GATA2-TGF-b Axis in Human NK Cell Development

Introduction: Natural killer (NK) cells, as the major subset of innate lymphocytes, produce proinflammatory cytokines and mediate anti-tumor cytotoxicity ^1-3. Since NK cells are not limited by clonotypic receptors, they can be utilized in cell therapies against a broad spectrum of malignancies. Irrespective of the clinical potentials, the transcriptional regulation of the development and functions of human NK cells is far from understood. This knowledge gap presents significant limitations in formulating successful clinical applications. Human NK cells develop from common lymphoid progenitors and progress through NK progenitors (NKPs), immature NK (iNKs, CD56^bright), mature NK (mNK, CD56^dim), and terminally mature NK cells (tNKs) ⁴. One of the master regulators of human NK cell development is GATA2 ^5-7.

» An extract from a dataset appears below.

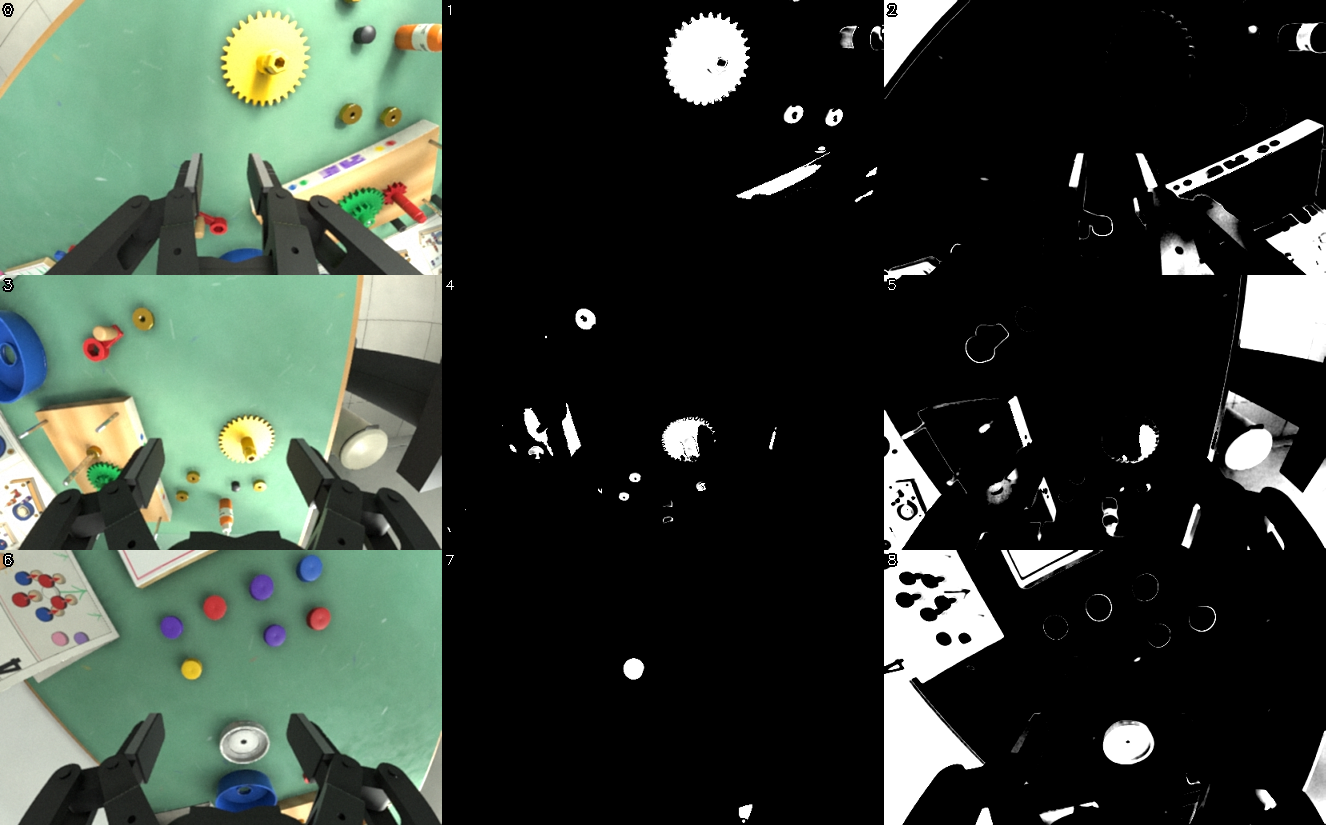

Patients with GATA2 haploinsufficiency specifically lose CD56^bright NK cells, with or without a reduced number of CD56^dim NK cells ⁶. In our current study, we define the role of GATA2 in the development and functions of NK cells derived from patients with GATA2 mutation.

Results: The PBMCs from three GATA2^T354M donors and the corresponding healthy controls (HC) were obtained from the Children's Hospital of Wisconsin and Cincinnati Children Hospital. Two of three donors are related family members. The flow cytometry reveals the adult GATA2^T354M donor had reduced NK cell number, and the absence of CD56^bright NK cells (Fig. 1 A). However, the infant GATA2^T354M had reduced total NK cells, especially NK cell is predominantly presented as CD56^bright NK cells compared to controls (Fig.1 A). To address NK cell phenotypical alteration of GATA2^T354M, we performed single-cell RNA-seq (scRNA-seq). Our data indicated that GATA2^T354M patients have reduced immature NK cells populations (Fig.1 B, C) as typical expected NK cell phenotype alteration. We also found that the hemostatic activated NK cell population, defined as the active NK, also significantly decreased in both of GATA2^T354M patients (Fig. 1 B, C).

To explore the mechanism of NK cell alterations in GATA2 patient, we compared the transcriptomic differences in scRNA-seq data. We identify that TGF-b1 (Fig. 1 D), its targets and suppressors are significantly reduced in GATA2^T354M patients compared to controls. TGF-b1 is an essential cytokine in maintaining NK cell immaturity [8,9]. We applied the gene sets that was upregulated and downregulated by TGF-b1 treated vs untreated human NK cell. We found that TGF-b1-upregulated gene set (182 genes) is significantly reduced in GATA2^T354M patients; TGF-b1-downregulated genes (254 genes) is significantly increased (Fig. 1 E). The Venn diagram showed that around 50% of differential expression genes (DEGs) of GATA2^T354M patients vs controls overlap with the DEGs between TGF-b1-treated vs untreated NK cell (Fig. 1 F). These alterations strongly indicate the existence of GATA2-TGF-b1 axis in human NK cells, which is not known before.

To further validate the GATA2-TGF-b1 axis ex-vivo, we transfected GATA2^EV, GATA2^WT, and GATA2^T354M plasmid into HEK-293T cells to quantify the TGFB1 mRNA level by qPCR. The results reveal that TGFB1 mRNA is increased in GATA2^WT group, but it is decreased in the GATA2^T354M group (Fig. 1 G). To provide the evidence that GATA2 directly binds to TGFB1 and regulates its expression, we performed the TGFB1 promoter reporter assay. GATA2^WT or GATA2^T354M plasmid with the TGFB1 reporter plasmid are transfected together into HEK-293T cells. The relative luciferase activity demonstrates that GATA2 indeed binds to the TGFB1 promoter region as the stronger luciferase activity in the GATA2^WT comparing to GATA2^EV group. However, it decreases in GATA2^T354M group comparing to GATA2^WT group (Fig. 1 H). The GATA2^T354M patient NK cell ATAC-seq data indicates the significantly altered epigenetic profile (Fig. 1 I). In addition, the TGFB1 locus in GATA2 patients is less open comparing to controls. We are performing Cut&Tag to identify GATA2 regulating network on human NK cell development and provide additional evidence that TGFB1 gene is a direct target of GATA2.

Conclusion: Through this study, we define the role of GATA2 via TGF-b1 in human NK cell development and functions, provide direct evidence for findings of NK cell deficiency among GATA2^T354M patient. Importantly, we will determine the unique developmental and functional states of human NK cells and the regulating transcriptional programs.

No relevant conflicts of interest to declare.